At the heart of the Google Tensor, we find the TPU which actually gives the chip is marketing name. Developed by Google with input and feedback by the team’s research teams, taking advantage of years of extensive experience in the field of machine learning, Google puts a lot of value into the experiences that the new TPU allows for Pixel 6 phones. There’s a lot to talk about here, but let’s first try to break down some numbers, to try to see where the performance of the Tensor ends up relative to the competition.

We start off with MLCommon’s MLPerf – the benchmark suite works closely with all industry vendors in designing something that is representative of actual workloads that run on devices. We also run variants of the benchmark which are able to take advantage of various vendors SDKs and acceleration frameworks.
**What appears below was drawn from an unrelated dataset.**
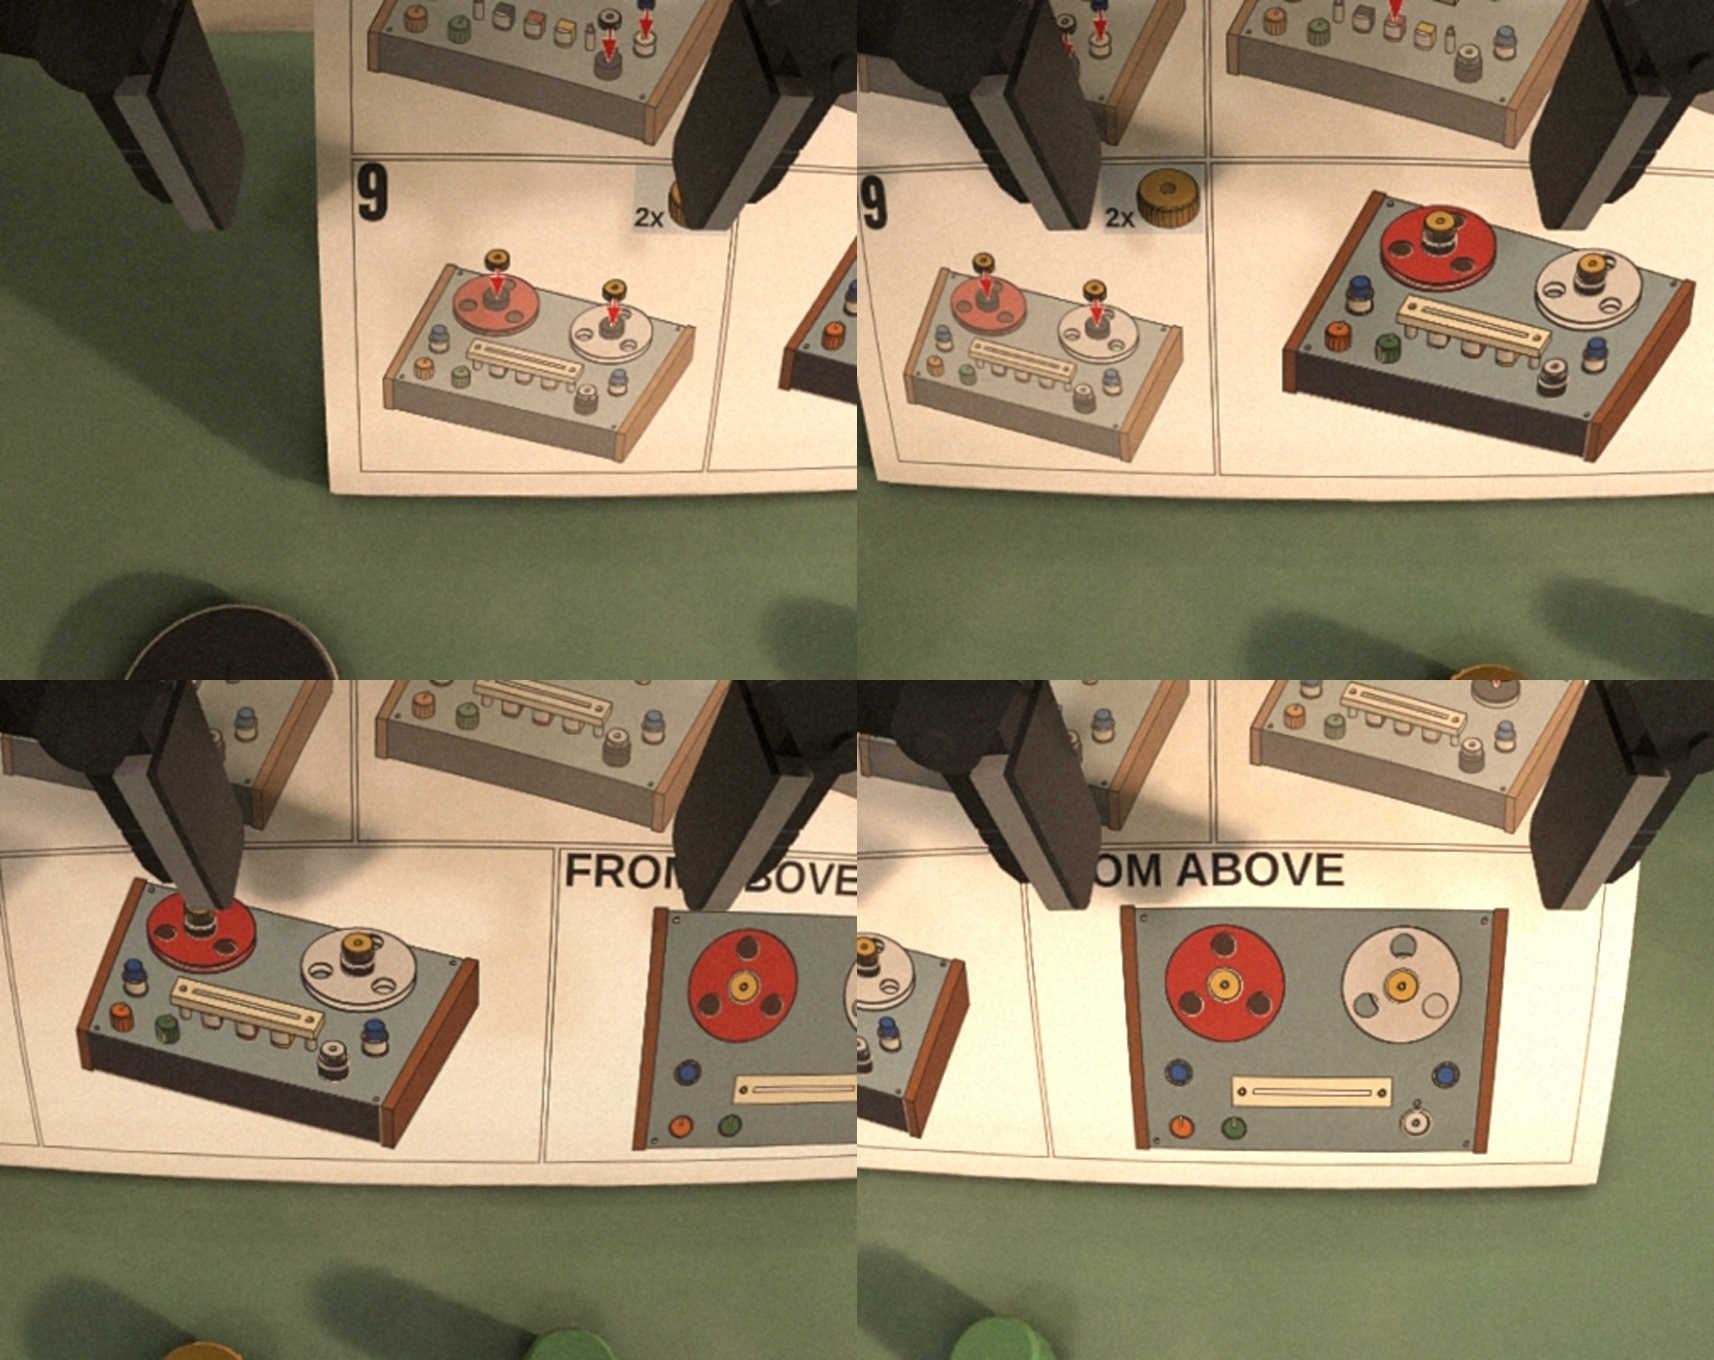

Google had sent us a variant of the MLPerf app to test the Pixel 6 phones with – it’s to be noted that the workloads on the Tensor run via NNAPI, while other phones are optimised to run through the respective chip vendor’s libraries, such as Qualcomm’s SNPE, Samsung’s EDEN, or MediaTek’s Neuron – unfortunately only the Apple variant is lacking CoreML acceleration, thus we should expect lower scores on the A15.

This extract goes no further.